How does Frontage integrate discovery and development services that are usually split among separate vendors?

Frontage operates unified global quality systems that apply the same SOPs to every site. A sponsor's lead candidate can move from medicinal chemistry through DMPK, safety toxicology, and Phase I clinical-trial-material manufacturing without leaving Frontage's quality envelope. The firm credits this architecture with compressing timelines and lowering the data-reconciliation risk that arises when multiple CROs hand off work at each gate.

What is Frontage's geographic split, and how does it affect client programs?

The firm maintains 25 sites: 12 in North America, 12 in China, and one in Europe. The dual US-China footprint lets sponsors run parallel discovery campaigns or GLP toxicology studies in both regions under the same quality framework. Frontage explicitly markets this as a way to reduce costs and accelerate IND filings by matching a program's stage to the appropriate geography without changing vendors.

Does Frontage operate strictly as a CRO, or does it manufacture clinical-trial materials as well?

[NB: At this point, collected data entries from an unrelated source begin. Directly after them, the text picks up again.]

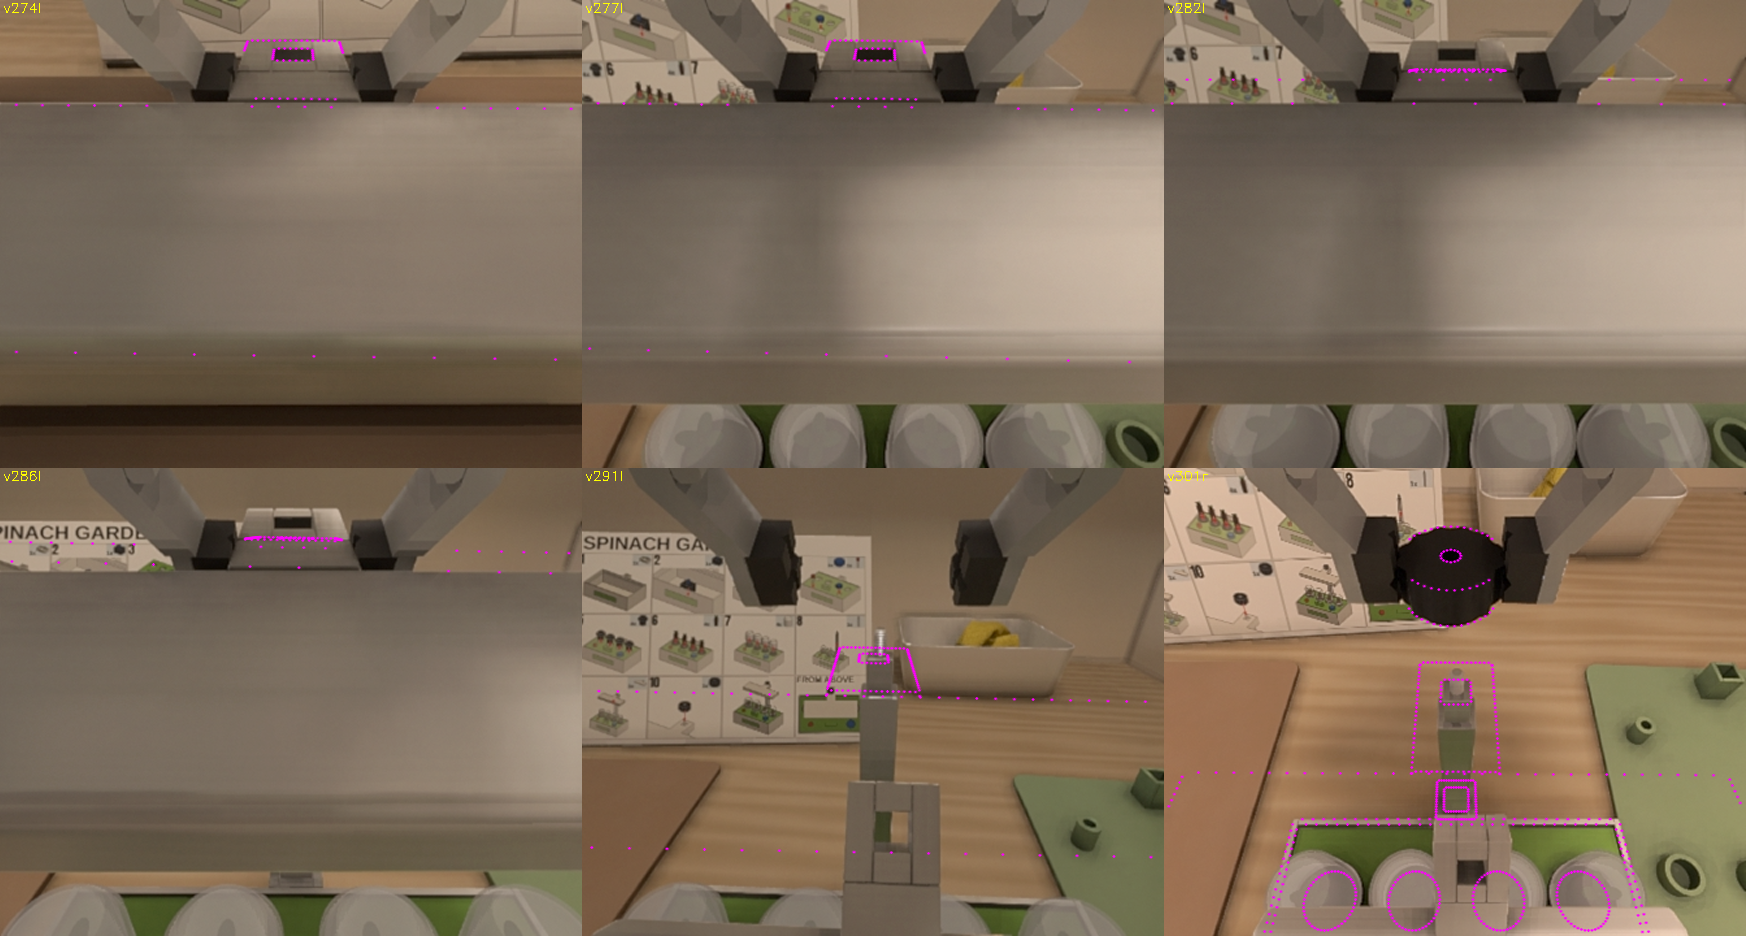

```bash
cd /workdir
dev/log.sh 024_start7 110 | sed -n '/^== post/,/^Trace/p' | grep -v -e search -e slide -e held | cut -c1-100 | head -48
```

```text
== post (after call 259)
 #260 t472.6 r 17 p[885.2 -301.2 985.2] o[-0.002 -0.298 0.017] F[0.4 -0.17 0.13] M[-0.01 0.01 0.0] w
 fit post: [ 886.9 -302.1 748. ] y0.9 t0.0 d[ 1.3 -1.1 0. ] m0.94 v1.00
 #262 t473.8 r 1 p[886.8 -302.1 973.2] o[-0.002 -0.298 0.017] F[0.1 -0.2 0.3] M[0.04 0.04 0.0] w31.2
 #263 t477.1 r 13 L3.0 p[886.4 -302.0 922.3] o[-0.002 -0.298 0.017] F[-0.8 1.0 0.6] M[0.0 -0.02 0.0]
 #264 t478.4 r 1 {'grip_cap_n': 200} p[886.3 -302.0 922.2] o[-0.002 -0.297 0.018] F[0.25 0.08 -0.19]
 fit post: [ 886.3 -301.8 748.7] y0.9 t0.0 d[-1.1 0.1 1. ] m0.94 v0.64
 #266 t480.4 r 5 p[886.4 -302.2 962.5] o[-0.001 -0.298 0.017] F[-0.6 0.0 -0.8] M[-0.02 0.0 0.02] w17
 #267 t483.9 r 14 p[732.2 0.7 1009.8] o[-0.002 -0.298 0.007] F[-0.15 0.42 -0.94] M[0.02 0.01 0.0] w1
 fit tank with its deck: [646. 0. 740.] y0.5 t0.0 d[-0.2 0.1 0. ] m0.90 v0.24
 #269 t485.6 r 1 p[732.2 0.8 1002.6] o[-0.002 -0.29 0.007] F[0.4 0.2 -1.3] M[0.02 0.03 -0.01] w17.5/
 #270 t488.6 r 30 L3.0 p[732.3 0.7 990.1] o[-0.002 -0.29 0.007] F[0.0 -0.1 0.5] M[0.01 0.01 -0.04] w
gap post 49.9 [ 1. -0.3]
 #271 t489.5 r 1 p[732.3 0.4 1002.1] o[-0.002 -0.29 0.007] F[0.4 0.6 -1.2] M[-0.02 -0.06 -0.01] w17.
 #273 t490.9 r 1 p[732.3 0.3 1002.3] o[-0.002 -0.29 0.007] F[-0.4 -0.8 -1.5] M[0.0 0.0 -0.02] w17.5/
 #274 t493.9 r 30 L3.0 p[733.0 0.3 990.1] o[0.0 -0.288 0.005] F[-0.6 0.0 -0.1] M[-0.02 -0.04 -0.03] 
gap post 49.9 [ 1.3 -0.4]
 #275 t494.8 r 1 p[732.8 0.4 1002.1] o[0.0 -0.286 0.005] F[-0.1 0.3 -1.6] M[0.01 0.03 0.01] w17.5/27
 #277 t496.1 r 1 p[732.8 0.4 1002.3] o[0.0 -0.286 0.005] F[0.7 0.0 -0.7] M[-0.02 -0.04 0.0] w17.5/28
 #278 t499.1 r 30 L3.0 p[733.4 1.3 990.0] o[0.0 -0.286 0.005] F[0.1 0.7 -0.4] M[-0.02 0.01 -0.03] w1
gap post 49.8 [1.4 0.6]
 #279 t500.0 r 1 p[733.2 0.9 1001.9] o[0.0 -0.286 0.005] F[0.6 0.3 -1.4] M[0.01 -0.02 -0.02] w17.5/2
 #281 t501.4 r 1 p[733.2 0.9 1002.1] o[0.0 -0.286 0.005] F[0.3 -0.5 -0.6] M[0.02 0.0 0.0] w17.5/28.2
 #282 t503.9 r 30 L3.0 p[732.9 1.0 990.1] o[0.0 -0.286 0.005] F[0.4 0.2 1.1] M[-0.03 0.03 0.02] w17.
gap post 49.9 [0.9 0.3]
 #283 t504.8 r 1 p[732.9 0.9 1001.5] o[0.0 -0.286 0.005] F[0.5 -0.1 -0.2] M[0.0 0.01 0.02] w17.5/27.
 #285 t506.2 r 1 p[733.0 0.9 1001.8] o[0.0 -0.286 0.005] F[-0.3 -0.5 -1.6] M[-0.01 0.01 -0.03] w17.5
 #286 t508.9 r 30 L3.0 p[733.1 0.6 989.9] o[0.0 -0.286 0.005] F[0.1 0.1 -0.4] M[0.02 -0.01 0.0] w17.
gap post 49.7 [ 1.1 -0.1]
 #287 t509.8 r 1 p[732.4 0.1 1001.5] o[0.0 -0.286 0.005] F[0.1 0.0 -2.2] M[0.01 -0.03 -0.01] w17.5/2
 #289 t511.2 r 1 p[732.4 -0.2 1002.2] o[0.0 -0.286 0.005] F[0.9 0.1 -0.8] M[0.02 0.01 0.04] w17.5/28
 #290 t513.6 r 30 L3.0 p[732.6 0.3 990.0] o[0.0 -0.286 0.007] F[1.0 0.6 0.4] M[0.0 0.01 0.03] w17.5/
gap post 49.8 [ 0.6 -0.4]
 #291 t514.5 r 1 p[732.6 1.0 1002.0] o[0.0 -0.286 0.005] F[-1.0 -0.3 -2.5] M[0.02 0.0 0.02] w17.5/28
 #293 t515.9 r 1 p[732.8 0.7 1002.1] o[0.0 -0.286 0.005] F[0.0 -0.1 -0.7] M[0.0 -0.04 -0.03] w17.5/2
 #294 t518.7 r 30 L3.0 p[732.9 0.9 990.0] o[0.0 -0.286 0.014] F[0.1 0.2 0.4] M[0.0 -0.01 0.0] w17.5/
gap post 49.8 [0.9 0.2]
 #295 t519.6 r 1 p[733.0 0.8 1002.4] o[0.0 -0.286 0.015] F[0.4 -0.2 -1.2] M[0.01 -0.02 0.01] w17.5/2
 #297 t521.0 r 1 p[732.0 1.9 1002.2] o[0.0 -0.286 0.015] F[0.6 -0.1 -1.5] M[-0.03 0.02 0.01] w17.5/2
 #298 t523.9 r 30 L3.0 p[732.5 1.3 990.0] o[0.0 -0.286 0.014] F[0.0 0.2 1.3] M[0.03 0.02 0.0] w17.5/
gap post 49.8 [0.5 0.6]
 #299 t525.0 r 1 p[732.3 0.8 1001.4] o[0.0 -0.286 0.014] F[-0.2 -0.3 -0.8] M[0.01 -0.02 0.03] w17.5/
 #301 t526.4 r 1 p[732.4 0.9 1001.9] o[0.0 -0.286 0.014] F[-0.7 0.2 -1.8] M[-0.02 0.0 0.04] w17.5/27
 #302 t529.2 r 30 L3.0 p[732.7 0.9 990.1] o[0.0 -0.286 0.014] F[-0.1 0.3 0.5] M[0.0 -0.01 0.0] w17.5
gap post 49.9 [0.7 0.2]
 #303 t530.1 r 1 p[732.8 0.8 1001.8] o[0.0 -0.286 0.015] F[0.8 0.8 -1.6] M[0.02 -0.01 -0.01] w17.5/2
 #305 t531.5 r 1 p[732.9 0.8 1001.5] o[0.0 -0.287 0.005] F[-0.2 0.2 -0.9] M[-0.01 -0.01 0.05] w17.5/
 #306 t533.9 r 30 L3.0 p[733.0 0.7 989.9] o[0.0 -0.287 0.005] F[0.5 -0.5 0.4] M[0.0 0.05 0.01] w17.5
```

Frontage functions as both a CRO and a CDMO. Its CMC division handles formulation development, analytical services, and clinical-trial-material manufacturing for NCE, 505(b)(2), and ANDA products through Phase III. This means a sponsor can use Frontage for everything up to and including the drug product used in first-in-human studies, rather than contracting a separate CDMO after preclinical work wraps.

Which sector outside human pharma does Frontage serve, and how is that unit structured?

Frontage runs a dedicated agrochemical division that provides biological, chemical, and regulatory support within a GLP-compliant facility. The firm frames this as a natural extension of its analytical and toxicology capabilities, applying the same quality infrastructure to crop-protection products that it uses for small-molecule drugs.

How has Frontage changed its leadership recently?

The firm announced co-CEO promotions in 2024, signaling a governance shift that likely splits operational and strategic responsibilities at the top. During the same window, it added a vice president of clinical services and new global discovery leadership, suggesting a deliberate push to integrate its clinical and preclinical arms more tightly under shared executive oversight.